Fig. 7. Effects of NF-κB inhibitor on apoptosis and NF-κB activity enhanced by DGKα overexpression in AKI melanoma cells. (A) AKI melanoma cells were co-transfected with pNF-κB-Luc Vector, pSV-β-Galactosidase Control Vector, and either pEGFP or pEGFP-DGKα-WT as indicated. After 23 h, cells were further incubated with or without 5 μM of MG-132 for 1 h.

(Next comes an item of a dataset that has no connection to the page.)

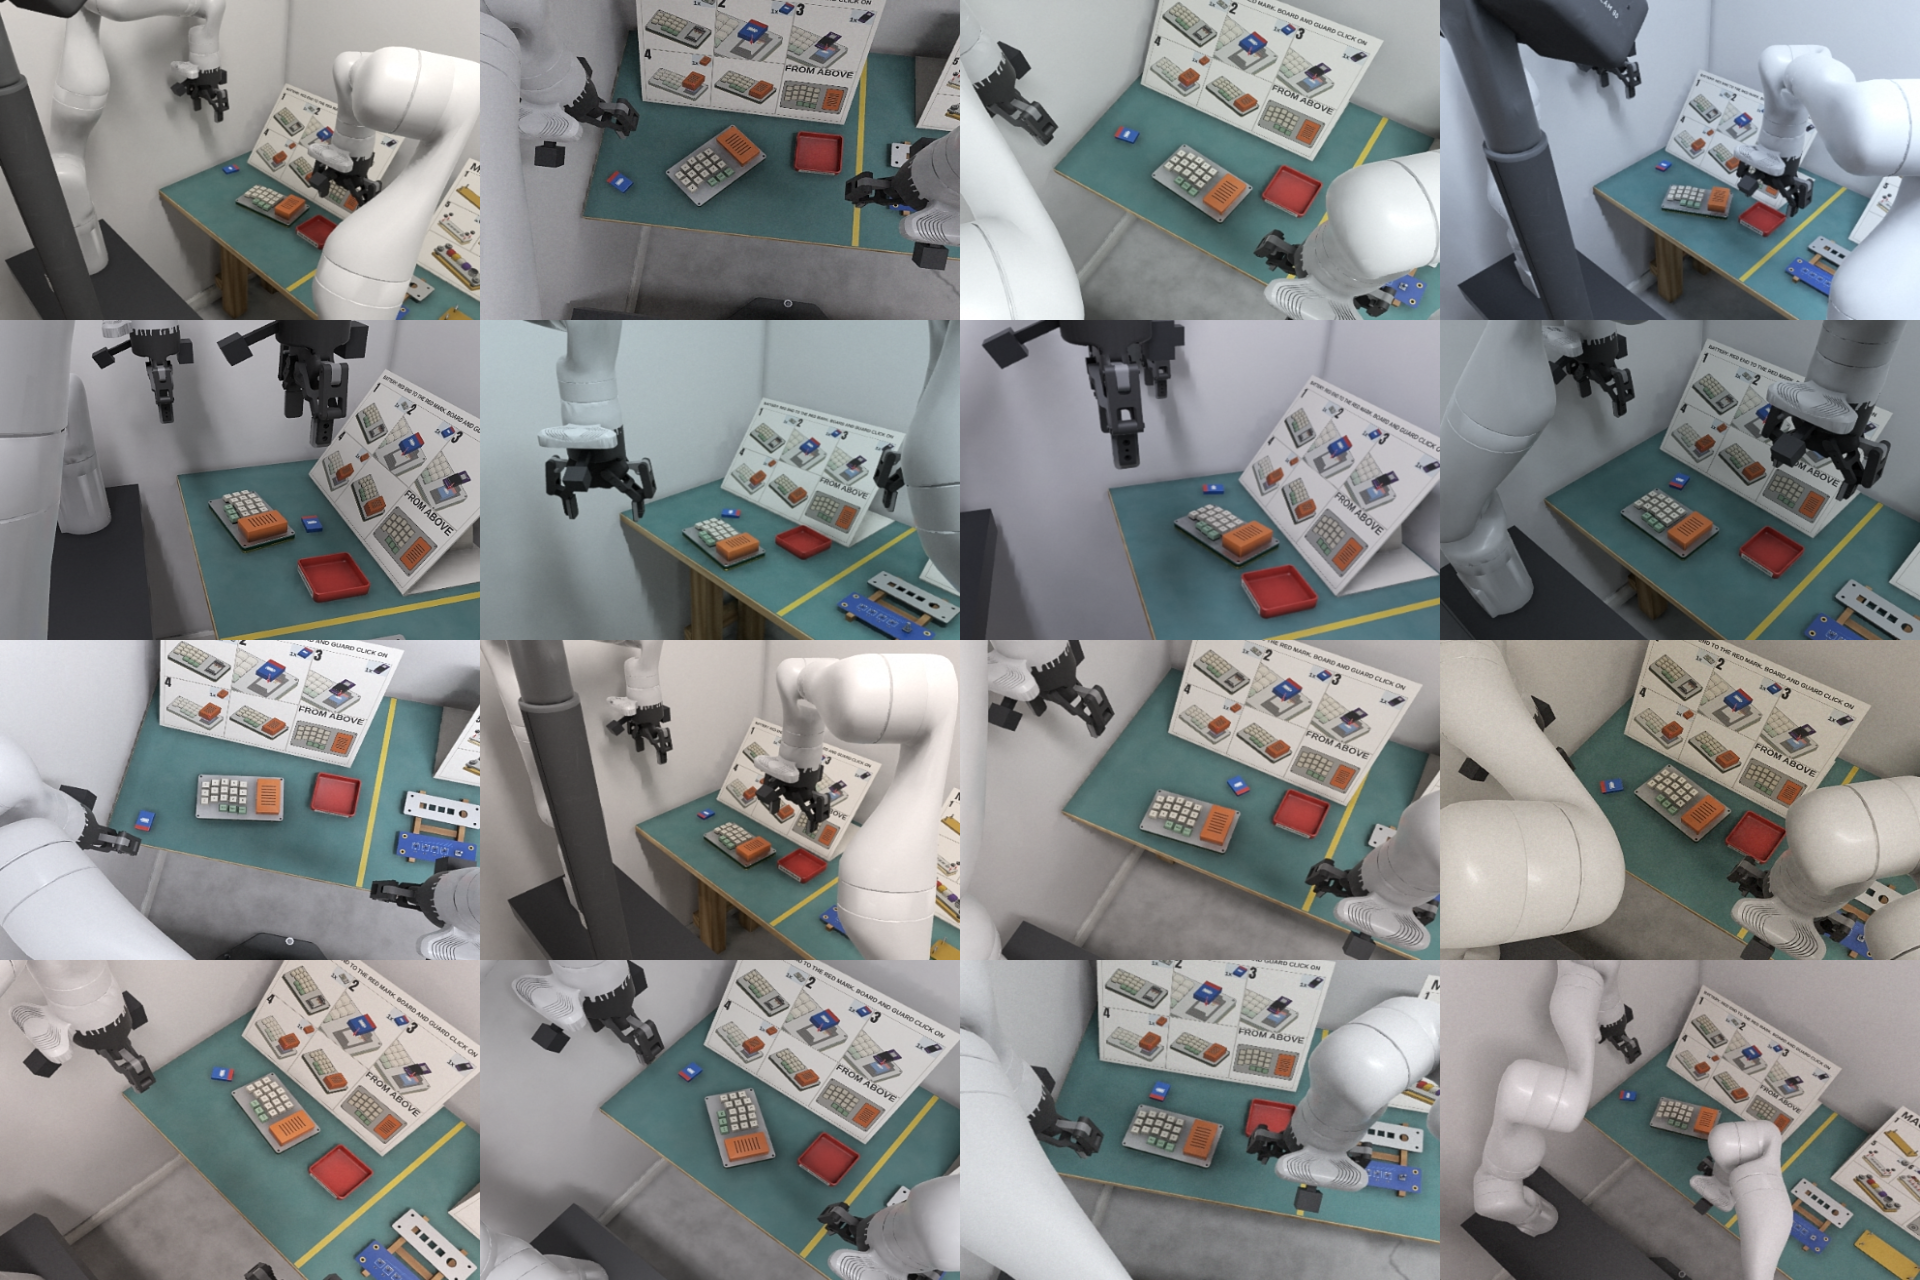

Then, cells were incubated with 50 ng/ml of TNF-α for 12 h. Luciferase activity was measured and was normalized to β-galactosidase activity. The results are presented as the percentage of the value of GFP alone (MG-132 (–)) and represent the means ± S.D. of the values obtained in three separate experiments. (B and C) AKI melanoma cells were transfected with expression plasmids encoding GFP alone or GFP-DGKα-WT as indicated. After 23 h, cells were further incubated with or without 5 μM of MG-132 for 1 h. Then, cells were incubated with 50 ng/ml of TNF-α for 24 h. The cells were fixed with 3.7% formaldehyde and permeabilized with 0.1% Triton X-100. Cell apoptosis was detected by TUNEL assay. Cells were examined using an inverted confocal laser scanning microscope (Zeiss LSM 510). A representative of three repeated experiments is shown (B). Bar = 100 μm. (C) Random fields (ten fields per experiment) including (B) were analyzed, and TUNEL-positive cells were counted. For each experiment, > 500 cells were counted. The results are presented as the percentage of the TUNEL-positive cell and represent the means ± S.D. of the values obtained in three separate experiments.

Expression of Type I DGKs in human melanoma cells

70W, AKI, G361, MMAc, SK-mel-23 and SK-mel-118 human melanoma cells were harvested, and the cell lysates (15 μg of protein) were analyzed by Western blotting using anti-DGKs antibodies. Moreover, total RNAs were isolated and the aliquots (500 ng) were subjected to RT-PCR. +: specific bands were detected; N.D.: not detected.